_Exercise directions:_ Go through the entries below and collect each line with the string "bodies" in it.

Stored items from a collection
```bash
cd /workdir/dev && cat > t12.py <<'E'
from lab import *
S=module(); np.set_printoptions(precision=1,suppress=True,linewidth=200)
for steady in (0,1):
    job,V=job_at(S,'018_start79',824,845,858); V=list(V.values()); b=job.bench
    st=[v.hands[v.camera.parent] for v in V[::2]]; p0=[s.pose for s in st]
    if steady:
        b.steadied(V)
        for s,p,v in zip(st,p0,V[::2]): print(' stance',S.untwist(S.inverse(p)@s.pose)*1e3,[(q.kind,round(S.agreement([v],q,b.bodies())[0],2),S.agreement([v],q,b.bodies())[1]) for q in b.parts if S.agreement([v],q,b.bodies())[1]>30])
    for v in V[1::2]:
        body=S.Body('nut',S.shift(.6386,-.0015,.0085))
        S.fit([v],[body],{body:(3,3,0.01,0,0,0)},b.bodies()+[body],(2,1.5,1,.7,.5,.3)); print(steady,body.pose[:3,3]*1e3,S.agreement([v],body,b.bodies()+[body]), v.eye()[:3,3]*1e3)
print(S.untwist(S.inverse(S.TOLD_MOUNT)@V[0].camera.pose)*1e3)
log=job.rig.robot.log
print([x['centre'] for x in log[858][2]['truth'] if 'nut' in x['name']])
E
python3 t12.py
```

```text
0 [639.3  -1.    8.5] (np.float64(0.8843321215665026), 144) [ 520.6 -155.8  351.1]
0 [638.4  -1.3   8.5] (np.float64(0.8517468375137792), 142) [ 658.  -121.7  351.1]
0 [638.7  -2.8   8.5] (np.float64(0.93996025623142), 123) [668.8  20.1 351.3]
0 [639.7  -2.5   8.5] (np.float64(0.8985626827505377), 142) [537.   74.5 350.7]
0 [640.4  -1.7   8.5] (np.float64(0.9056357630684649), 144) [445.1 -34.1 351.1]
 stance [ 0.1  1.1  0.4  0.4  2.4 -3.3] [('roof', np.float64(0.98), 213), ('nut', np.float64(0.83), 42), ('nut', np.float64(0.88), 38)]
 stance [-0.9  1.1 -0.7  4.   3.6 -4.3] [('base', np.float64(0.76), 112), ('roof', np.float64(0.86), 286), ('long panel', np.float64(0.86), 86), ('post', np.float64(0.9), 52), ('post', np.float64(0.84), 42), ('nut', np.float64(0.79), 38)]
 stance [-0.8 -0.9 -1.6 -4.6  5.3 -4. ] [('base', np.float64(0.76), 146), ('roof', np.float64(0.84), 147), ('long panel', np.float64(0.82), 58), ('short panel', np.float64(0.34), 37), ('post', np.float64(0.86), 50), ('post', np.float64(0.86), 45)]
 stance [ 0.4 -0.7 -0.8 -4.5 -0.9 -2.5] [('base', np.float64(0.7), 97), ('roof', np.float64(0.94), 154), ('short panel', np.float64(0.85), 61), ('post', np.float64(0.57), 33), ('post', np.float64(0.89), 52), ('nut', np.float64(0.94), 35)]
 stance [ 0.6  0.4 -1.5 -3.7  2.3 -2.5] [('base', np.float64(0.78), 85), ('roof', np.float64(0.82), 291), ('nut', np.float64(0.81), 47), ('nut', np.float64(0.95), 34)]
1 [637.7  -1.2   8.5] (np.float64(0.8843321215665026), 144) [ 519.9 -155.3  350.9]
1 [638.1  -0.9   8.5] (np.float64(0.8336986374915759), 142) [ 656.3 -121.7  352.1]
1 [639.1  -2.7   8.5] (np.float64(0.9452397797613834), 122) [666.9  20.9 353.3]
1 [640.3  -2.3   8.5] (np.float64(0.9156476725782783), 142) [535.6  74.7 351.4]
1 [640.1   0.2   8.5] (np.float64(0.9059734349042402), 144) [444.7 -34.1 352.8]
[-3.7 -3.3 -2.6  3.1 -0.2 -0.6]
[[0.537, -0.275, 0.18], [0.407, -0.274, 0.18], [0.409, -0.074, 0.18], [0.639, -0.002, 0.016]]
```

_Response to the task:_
        for s,p,v in zip(st,p0,V[::2]): print(' stance',S.untwist(S.inverse(p)@s.pose)*1e3,[(q.kind,round(S.agreement([v],q,b.bodies())[0],2),S.agreement([v],q,b.bodies())[1]) for q in b.parts if S.agreement([v],q,b.bodies())[1]>30])
        S.fit([v],[body],{body:(3,3,0.01,0,0,0)},b.bodies()+[body],(2,1.5,1,.7,.5,.3)); print(steady,body.pose[:3,3]*1e3,S.agreement([v],body,b.bodies()+[body]), v.eye()[:3,3]*1e3)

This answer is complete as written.